Я познакомил свою маму с директором нашего завода. Рябицев предложил ей работать начальником планового отдела завода, так как эта должность была вакантной, и моя мама согласилась. Я не знаю, почему она это сделала, ведь она работала старшим бухгалтером в лесной промышленности, а здесь промышленность строительных материалов. Более того, она никогда не работала даже рядовым плановиком, а здесь она почему-то согласилась на должность целого начальника планового отдела завода.

Брат мой моложе меня на три года, 3 января 1954 года ему исполнилось 18 лет. Он мог поступить теперь на любую работу, поскольку стал совершеннолетним. Кроме того, у него была специальность бухгалтера, правда, он не хотел им работать. Я не мог ему предложить никакой работы на нашем заводе кроме работы по изготовлению дорожной брусчатки. Но это была каторжная работа, и я не хотел гробить молодого 18-летнего парня.

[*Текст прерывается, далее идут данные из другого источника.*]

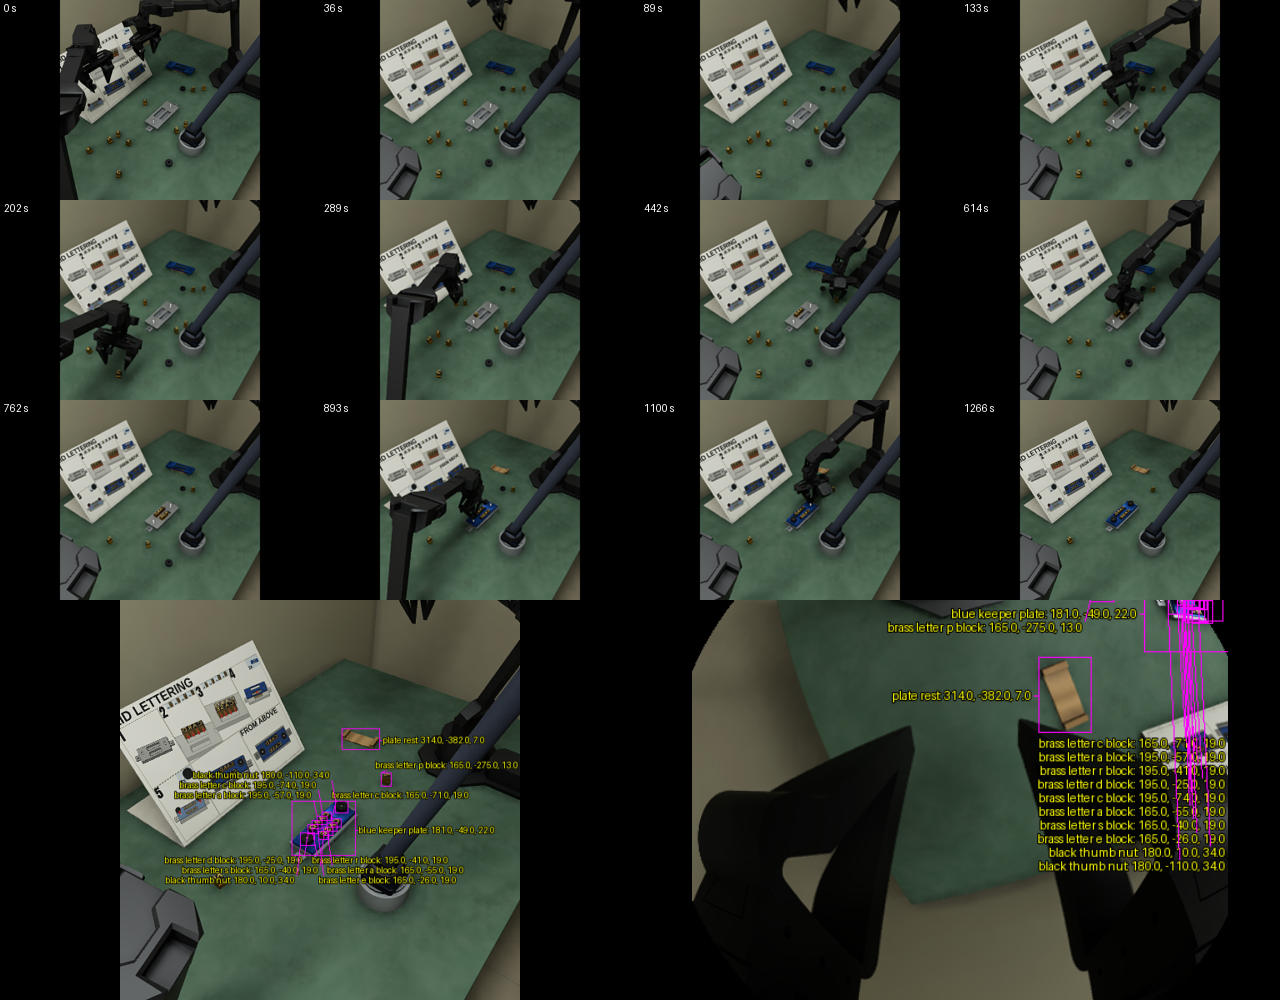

Около месяца он работал на железнодорожной станции, разгружая вагоны, а потом завербовался работать в Пермскую область на лесоповал. Игорь получил деньги на проезд и так называемые подъемные в размере месячной тарифной ставки. Все это немедленно он пропил и никуда не поехал. Его арестовали, судили, присудили ему один год принудработ на том же лесоповале, куда он должен был ехать, и под конвоем отправили туда.

Я проработал начальником цеха литой дорожной брусчатки до января 1954 года. С января этого года директор объединил цех брусчатки и цех грануляции шлака в один и назначил меня начальником этого объединенного цеха. До этого начальником цеха грануляции была Оськина Зинаида, молодая женщина около 30 лет. Она обиделась за это на директора, однако осталась работать сменным мастером.

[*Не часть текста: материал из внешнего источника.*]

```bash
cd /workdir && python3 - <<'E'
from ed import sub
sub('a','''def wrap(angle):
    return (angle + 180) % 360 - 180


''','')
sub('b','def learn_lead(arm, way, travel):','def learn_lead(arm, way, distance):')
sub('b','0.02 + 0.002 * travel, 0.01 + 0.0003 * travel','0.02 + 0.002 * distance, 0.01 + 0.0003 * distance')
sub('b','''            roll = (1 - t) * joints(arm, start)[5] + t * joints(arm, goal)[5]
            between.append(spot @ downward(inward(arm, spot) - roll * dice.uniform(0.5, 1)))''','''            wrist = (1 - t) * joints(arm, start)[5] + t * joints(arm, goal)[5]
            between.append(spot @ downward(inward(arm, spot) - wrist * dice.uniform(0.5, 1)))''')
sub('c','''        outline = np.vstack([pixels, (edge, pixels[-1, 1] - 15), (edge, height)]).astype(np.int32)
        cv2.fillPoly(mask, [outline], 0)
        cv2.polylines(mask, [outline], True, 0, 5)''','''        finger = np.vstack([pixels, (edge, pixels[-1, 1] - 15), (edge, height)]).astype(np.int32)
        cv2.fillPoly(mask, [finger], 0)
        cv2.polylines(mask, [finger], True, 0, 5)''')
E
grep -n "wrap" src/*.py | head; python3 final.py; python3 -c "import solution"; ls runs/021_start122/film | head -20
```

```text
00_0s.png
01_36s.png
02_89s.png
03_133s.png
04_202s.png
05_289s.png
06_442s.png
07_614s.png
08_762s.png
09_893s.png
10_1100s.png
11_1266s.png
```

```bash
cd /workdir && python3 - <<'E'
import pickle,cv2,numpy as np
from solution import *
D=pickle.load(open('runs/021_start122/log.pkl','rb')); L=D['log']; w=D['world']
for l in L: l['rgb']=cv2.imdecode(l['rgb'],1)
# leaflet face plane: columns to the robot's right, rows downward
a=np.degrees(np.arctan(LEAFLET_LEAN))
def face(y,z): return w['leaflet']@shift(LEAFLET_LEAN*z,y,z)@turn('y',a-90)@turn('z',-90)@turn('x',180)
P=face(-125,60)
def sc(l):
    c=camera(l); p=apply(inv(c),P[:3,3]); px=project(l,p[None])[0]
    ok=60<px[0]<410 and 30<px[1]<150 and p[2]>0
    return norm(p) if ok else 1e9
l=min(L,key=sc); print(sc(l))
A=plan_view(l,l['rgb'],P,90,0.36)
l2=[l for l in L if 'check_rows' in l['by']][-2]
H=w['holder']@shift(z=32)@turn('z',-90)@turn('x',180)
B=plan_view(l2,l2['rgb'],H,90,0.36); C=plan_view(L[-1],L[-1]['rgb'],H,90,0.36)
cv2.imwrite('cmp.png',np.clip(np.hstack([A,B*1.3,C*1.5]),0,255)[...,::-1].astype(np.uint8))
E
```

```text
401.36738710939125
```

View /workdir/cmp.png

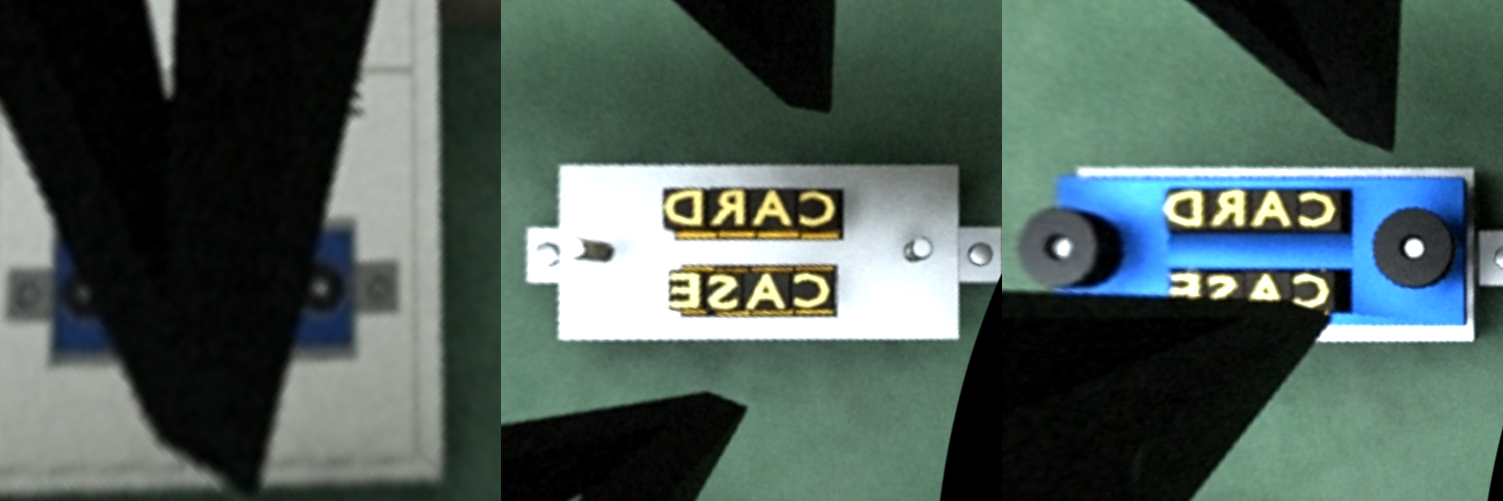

Начальником объединенных двух цехов я проработал месяца три. С 1 апреля Рябицев снял меня с этой должности и назначил туда как раз Оськину. Меня он назначил мастером по монтажу нового оборудования цеха термоизоляционных материалов. Я познакомился с объектами, которые нужно было строить – это были линия по производству щебня, а также линия по производству шлаковаты и шлаковойлока. Линия по производству щебня была частично выстроена – было построено помещение, где были смонтированы две щековые дробилки. Сырьем для изготовления щебня была прибыльная часть при производстве брусчатки, пока что мы эти куски застывшего шлака отвозили в отвал.

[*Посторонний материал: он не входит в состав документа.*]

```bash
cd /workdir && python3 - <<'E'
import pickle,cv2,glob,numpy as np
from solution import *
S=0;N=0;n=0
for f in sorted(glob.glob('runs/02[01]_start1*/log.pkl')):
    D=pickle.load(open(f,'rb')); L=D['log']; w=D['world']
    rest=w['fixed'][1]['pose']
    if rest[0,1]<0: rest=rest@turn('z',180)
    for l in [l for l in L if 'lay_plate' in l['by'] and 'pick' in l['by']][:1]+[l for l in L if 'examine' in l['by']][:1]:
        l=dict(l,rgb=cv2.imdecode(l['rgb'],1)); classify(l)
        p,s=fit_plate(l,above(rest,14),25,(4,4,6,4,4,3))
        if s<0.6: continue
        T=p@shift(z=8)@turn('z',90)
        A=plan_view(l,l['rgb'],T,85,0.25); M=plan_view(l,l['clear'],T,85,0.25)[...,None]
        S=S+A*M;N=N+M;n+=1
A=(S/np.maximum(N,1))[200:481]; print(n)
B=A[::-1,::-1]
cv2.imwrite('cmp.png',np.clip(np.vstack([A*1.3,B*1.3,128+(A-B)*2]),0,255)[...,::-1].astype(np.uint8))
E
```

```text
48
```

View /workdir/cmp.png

Однако при монтаже элеватора, который должен был поднимать щебень после щековых дробилок и подавать его в бункер над ситом, строители столкнулись с тем, что приямок под элеватор все время заполнялся водой, и никто на заводе не знал, что с этим делать. Не знали, откуда течет эта вода, пытались откачивать ее, на мой взгляд, небольшим насосом, но ничего не помогало. До принятия какого-либо решения строительство этой линии прекратили, и я занялся монтажом линии по производству шлаковаты и шлаковойлока.